No Brasil, no entanto, ainda há uma lacuna maior entre equipes de tecnologia e de produção. Falta um elo para catalisar o avanço da tecnologia para a indústria. Se as empresas investissem em especialização e qualificação de mão de obra da fábrica, evoluindo a maturidade e conhecimento em TI, o casamento responsável pela solução personalizada seria muito mais rápido. A curva de aprendizado seria menor, afinal o profissional teria clareza de comunicação com ambos os lados, e o retorno também seria em menor tempo. No entanto, ainda é raridade ver essa estratégia, os gestores querem apenas os resultados e, muitas vezes, não investem para qualificar e criar um talento dentro da própria equipe. 

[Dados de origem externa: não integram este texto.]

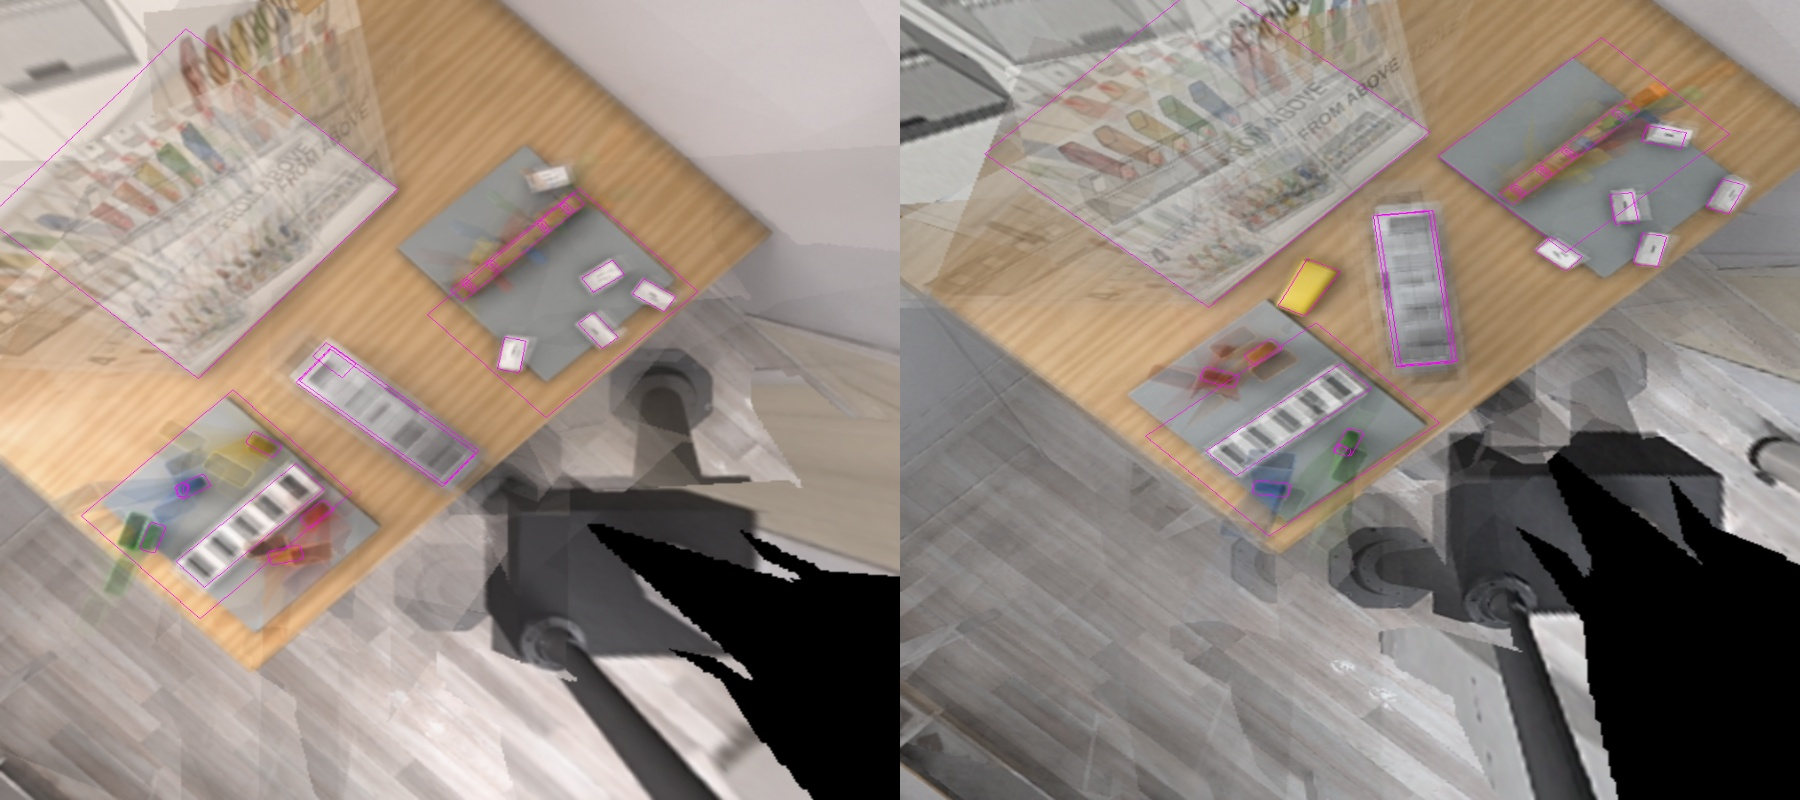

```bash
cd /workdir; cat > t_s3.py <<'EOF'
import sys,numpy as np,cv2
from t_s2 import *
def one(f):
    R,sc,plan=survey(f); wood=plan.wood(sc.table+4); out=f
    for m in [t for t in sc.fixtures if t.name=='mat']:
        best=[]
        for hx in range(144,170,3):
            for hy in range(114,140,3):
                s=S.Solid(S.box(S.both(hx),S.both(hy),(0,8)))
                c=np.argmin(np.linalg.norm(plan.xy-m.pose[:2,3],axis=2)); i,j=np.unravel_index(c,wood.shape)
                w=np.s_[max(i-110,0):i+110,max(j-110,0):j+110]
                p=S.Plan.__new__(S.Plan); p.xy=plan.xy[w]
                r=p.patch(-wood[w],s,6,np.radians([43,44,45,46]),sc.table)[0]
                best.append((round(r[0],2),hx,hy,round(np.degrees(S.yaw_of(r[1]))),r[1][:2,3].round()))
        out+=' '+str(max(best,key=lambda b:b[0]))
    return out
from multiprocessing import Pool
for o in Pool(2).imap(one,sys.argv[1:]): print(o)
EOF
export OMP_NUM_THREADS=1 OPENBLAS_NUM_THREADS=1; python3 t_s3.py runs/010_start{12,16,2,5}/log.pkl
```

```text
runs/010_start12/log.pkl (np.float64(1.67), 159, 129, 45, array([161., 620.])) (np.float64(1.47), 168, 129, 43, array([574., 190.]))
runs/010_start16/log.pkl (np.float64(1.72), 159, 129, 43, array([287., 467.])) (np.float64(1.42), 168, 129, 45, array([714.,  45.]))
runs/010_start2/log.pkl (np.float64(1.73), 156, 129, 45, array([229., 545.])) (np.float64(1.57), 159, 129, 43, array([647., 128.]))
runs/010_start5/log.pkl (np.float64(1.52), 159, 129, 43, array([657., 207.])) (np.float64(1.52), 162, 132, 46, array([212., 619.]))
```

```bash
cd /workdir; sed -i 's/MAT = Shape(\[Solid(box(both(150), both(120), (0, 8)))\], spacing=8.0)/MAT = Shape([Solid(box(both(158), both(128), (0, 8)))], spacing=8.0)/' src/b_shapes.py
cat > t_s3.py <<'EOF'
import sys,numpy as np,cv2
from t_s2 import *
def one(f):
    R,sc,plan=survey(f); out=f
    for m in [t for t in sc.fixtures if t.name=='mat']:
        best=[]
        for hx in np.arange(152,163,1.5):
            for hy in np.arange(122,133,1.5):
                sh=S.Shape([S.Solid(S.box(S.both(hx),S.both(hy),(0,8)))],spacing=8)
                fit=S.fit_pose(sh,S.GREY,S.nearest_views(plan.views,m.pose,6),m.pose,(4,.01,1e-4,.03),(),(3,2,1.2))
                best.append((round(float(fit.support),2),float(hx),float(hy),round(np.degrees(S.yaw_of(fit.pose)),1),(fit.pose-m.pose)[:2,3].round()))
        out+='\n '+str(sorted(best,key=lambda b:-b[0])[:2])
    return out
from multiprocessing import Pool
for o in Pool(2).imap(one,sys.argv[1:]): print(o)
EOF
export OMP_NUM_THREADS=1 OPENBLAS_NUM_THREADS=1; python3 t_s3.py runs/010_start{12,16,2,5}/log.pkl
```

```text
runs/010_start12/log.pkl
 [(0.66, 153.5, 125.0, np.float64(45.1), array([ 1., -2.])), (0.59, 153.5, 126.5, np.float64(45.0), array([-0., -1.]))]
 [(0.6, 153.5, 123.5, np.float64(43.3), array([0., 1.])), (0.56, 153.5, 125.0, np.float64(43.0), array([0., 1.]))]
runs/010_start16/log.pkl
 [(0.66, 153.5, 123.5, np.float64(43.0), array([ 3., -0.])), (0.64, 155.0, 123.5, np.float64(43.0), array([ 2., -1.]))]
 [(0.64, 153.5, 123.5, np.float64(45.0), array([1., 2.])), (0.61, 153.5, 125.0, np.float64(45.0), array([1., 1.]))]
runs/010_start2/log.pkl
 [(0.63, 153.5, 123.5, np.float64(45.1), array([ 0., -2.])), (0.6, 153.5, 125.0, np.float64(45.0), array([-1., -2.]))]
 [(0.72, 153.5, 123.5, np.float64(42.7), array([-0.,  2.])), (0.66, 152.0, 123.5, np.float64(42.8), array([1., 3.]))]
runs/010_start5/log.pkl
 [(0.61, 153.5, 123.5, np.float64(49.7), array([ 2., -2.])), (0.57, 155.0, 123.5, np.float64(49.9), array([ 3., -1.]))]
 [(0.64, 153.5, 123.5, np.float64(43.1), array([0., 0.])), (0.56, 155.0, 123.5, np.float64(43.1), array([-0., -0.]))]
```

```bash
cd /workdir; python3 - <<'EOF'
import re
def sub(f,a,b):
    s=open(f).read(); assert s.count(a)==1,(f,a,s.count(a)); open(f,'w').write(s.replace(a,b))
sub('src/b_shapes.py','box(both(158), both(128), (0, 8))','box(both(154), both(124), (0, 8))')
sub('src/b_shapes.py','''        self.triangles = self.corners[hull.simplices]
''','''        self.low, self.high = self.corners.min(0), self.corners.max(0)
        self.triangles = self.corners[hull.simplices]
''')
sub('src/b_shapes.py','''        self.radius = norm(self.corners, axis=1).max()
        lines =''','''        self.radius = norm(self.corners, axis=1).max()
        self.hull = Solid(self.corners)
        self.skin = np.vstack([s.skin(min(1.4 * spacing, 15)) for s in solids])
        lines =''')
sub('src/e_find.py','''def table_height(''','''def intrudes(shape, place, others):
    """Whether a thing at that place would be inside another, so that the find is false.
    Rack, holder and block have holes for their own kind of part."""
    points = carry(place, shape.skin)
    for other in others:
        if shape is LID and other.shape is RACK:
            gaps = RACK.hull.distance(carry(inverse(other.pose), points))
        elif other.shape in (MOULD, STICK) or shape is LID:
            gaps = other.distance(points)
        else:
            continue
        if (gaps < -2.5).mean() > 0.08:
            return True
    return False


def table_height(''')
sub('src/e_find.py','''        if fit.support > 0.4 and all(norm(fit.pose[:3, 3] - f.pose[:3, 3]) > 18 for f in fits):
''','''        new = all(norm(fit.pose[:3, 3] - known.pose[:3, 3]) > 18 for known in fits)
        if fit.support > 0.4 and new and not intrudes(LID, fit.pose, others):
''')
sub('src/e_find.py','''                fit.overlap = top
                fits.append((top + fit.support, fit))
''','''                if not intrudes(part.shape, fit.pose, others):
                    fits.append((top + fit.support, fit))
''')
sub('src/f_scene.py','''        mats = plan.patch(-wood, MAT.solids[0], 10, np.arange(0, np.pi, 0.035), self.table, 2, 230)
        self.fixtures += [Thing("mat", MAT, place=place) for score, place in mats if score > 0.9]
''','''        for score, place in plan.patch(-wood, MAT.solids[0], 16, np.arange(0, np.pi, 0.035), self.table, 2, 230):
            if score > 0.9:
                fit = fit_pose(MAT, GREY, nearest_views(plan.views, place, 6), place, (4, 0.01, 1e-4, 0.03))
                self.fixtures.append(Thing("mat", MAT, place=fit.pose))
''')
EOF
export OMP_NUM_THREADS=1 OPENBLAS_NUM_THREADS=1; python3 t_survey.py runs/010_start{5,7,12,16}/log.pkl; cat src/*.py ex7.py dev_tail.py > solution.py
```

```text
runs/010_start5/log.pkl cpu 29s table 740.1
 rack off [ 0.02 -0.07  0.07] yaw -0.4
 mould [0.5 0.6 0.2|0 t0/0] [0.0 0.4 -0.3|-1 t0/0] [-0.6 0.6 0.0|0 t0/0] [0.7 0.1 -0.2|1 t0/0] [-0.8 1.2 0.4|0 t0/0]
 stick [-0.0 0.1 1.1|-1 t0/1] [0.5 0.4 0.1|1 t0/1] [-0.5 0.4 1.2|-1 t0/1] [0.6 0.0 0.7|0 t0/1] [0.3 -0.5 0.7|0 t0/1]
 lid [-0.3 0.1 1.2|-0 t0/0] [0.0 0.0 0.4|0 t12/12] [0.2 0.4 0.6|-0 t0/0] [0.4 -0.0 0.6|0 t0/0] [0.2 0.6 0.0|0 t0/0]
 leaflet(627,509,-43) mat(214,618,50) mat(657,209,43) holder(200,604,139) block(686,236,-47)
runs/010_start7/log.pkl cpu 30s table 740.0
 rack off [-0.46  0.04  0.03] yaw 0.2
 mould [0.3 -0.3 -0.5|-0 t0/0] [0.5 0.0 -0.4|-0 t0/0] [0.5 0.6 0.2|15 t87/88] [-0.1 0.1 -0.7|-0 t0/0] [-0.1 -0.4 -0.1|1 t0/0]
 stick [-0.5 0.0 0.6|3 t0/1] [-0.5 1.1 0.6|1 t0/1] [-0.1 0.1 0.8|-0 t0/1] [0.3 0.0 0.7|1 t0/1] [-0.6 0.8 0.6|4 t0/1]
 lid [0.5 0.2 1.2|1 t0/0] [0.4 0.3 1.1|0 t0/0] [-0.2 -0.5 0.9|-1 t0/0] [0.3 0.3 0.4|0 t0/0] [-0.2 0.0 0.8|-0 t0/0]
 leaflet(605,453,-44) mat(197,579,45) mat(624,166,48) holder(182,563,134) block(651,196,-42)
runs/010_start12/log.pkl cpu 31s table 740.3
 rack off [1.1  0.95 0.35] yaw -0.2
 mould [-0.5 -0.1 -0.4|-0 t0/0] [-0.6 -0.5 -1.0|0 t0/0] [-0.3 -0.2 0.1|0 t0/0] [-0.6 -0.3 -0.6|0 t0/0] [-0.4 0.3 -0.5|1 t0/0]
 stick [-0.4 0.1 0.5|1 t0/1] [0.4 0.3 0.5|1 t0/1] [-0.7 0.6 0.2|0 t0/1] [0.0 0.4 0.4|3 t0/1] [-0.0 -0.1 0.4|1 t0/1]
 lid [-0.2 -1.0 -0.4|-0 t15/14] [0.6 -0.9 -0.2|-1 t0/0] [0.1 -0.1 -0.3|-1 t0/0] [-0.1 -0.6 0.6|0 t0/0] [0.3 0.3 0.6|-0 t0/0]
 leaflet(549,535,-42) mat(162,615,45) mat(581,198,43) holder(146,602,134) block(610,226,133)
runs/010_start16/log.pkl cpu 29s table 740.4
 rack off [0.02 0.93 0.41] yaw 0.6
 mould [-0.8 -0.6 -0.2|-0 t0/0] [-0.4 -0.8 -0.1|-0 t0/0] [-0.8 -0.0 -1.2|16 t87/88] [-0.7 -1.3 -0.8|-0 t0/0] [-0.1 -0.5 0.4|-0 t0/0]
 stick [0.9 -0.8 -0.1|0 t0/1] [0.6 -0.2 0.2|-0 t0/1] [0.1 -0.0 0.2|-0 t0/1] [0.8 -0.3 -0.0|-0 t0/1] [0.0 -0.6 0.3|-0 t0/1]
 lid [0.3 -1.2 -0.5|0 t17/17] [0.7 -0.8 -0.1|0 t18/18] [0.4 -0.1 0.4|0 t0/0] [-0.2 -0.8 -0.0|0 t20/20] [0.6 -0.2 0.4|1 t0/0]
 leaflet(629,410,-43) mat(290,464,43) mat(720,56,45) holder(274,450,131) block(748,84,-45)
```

A ampliação de soluções digitais na indústria brasileira não depende de investimentos apenas em novas tecnologias, mas também em um esforço integrado para superar o gap entre o conhecimento técnico e operacional. A adoção de soluções de IA e automação precisam ser acompanhadas de uma estrutura robusta de dados e monitoramentos. Ter profissionais qualificados é a chave para conseguir explorar todo o potencial da tecnologia e transformar desafios em mais competitividade.

Os ICTs também podem quebrar a barreira do desconhecimento ampliando a discussão de cases e ciclos de problemas resolvidos, deixando a linguagem técnica um pouco de lado e melhorando a comunicação com gestores das mais variadas áreas. É necessário que os dois lados se unam para superar os desafios que nossa indústria ainda encontra. 

A experiência mostra que a união entre especialistas da produção e profissionais de tecnologia é o caminho para uma modernização efetiva e sustentável. Instituições de inovação têm papel crucial nessa jornada, facilitando a troca de conhecimento e a implementação de projetos coerentes com a necessidade a ser resolvida, pois nem sempre será a IA a melhor opção. Ao investir na formação de equipes multidisciplinares e criar canais de comunicação eficientes, o setor industrial não só reduzirá custos e aumentará a eficiência, mas também se posicionará de forma estratégica na era da transformação digital.

* Por Ariston Carvalho, gerente sênior de pesquisa e desenvolvimento do SiDi.